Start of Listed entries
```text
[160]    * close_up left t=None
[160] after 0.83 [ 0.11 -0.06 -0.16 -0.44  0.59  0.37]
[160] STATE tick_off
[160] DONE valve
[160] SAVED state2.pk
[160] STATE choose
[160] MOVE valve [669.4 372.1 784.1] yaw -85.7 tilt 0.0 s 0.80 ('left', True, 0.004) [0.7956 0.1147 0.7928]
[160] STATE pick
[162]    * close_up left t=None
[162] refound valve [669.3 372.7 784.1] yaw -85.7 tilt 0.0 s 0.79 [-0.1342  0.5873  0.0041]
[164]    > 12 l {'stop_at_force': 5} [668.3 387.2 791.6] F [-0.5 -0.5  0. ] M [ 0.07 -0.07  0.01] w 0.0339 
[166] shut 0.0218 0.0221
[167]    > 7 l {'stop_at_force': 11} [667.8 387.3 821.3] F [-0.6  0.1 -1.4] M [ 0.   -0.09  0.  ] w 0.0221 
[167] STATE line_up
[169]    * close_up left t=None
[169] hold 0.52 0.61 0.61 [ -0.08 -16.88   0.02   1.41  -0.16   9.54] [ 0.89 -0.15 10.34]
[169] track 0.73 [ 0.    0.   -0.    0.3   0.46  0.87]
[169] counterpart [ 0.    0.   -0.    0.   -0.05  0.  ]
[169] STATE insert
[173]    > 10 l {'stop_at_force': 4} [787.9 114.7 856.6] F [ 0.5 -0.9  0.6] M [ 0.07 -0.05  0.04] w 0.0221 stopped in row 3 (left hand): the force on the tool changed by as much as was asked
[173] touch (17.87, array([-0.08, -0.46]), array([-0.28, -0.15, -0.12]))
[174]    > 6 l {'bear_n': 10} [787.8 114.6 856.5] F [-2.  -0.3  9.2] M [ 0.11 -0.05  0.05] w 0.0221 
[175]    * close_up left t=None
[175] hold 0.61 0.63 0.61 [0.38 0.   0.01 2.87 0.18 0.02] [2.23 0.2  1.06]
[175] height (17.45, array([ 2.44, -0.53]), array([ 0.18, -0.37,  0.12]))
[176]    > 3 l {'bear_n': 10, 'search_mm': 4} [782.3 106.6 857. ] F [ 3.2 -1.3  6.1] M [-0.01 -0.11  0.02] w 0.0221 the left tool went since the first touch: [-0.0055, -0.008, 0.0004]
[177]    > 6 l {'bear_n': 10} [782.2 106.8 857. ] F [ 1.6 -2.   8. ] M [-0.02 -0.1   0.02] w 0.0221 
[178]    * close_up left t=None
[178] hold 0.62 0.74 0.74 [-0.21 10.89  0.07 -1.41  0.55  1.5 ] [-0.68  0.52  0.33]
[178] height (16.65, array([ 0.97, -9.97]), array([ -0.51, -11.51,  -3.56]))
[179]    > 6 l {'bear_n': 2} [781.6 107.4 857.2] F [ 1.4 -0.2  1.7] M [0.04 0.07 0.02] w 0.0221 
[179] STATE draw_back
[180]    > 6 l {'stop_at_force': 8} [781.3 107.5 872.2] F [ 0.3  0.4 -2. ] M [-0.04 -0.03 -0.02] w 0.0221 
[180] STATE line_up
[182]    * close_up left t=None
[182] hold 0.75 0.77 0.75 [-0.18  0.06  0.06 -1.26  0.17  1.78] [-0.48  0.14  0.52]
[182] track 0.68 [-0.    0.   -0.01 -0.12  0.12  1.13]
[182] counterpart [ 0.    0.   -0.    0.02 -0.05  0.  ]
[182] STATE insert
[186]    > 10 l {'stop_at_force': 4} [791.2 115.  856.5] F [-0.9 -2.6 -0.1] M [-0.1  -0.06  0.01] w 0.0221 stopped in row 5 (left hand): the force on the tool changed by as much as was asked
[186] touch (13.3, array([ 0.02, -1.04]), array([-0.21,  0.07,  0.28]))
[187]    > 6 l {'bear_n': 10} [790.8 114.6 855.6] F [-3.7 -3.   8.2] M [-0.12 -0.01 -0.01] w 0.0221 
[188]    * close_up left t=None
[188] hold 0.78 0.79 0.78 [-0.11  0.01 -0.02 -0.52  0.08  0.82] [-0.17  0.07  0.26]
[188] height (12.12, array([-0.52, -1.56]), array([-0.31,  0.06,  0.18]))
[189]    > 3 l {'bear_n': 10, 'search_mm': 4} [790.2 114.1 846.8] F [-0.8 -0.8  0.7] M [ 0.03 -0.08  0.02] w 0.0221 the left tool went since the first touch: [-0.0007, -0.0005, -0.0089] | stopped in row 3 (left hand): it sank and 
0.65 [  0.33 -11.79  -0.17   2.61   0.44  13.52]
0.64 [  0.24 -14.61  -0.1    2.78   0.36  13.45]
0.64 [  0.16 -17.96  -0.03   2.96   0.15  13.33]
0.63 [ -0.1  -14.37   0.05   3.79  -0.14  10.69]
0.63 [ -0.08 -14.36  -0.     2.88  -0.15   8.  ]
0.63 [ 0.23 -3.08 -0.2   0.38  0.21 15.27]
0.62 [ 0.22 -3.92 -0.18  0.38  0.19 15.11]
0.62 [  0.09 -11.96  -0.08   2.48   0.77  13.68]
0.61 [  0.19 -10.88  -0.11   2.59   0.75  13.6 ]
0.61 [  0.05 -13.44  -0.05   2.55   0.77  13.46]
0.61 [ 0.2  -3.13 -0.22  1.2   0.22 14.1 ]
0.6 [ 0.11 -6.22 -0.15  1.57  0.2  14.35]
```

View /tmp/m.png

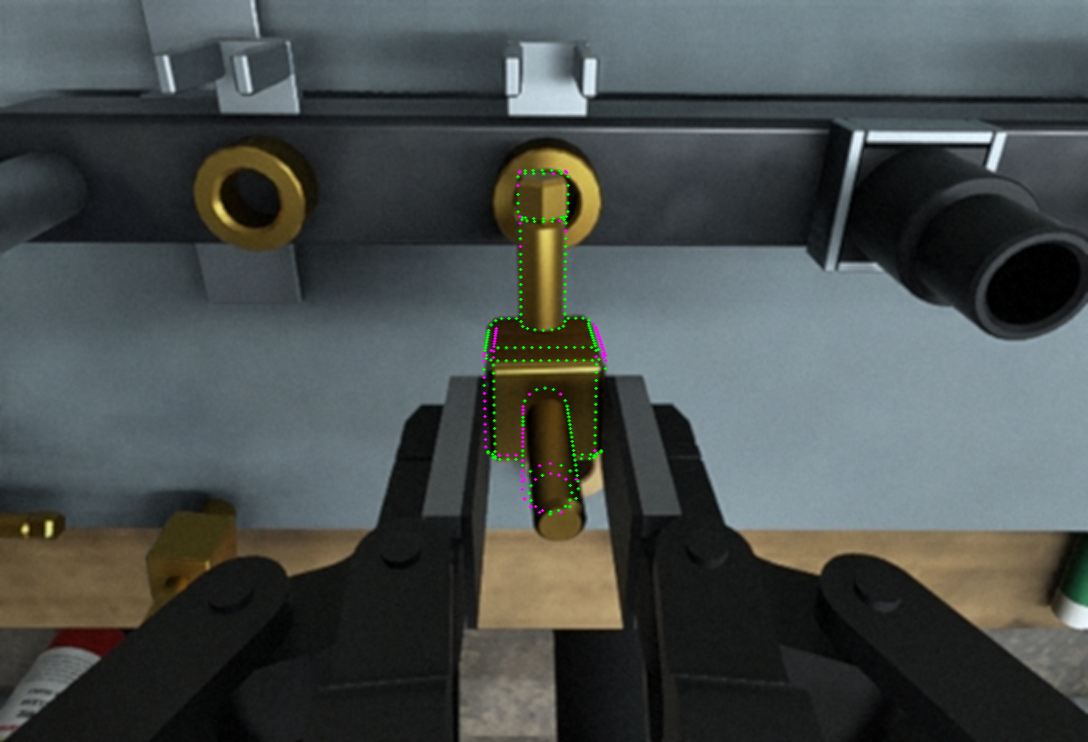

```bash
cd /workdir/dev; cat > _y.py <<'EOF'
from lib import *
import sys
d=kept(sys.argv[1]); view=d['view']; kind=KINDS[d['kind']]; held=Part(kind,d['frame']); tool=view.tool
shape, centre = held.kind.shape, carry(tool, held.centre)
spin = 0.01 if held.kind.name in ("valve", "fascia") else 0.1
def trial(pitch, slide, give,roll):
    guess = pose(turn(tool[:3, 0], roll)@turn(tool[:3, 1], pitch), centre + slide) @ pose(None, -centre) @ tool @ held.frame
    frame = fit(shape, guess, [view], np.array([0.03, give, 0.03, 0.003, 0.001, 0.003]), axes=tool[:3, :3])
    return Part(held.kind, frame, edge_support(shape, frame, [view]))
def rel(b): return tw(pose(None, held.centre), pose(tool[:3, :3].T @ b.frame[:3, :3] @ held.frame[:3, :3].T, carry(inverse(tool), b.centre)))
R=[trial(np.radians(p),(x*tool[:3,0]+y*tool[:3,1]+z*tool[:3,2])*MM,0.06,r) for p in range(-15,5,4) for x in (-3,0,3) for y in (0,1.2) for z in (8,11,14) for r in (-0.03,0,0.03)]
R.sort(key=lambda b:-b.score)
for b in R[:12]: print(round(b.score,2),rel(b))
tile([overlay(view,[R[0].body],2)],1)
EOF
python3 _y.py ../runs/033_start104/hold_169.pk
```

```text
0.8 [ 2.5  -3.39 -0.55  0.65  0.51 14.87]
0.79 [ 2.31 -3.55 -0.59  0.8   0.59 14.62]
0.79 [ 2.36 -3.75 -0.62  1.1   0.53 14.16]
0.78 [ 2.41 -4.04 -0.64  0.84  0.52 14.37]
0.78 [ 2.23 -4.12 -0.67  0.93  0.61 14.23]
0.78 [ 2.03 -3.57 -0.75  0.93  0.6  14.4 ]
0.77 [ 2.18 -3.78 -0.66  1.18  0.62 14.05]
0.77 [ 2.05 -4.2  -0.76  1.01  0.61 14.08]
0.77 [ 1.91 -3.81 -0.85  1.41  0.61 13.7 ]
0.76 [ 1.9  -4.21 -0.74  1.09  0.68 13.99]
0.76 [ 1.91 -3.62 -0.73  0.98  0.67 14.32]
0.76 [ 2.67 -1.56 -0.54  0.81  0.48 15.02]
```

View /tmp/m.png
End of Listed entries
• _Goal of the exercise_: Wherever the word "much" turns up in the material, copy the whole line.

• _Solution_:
[173]    > 10 l {'stop_at_force': 4} [787.9 114.7 856.6] F [ 0.5 -0.9  0.6] M [ 0.07 -0.05  0.04] w 0.0221 stopped in row 3 (left hand): the force on the tool changed by as much as was asked
[186]    > 10 l {'stop_at_force': 4} [791.2 115.  856.5] F [-0.9 -2.6 -0.1] M [-0.1  -0.06  0.01] w 0.0221 stopped in row 5 (left hand): the force on the tool changed by as much as was asked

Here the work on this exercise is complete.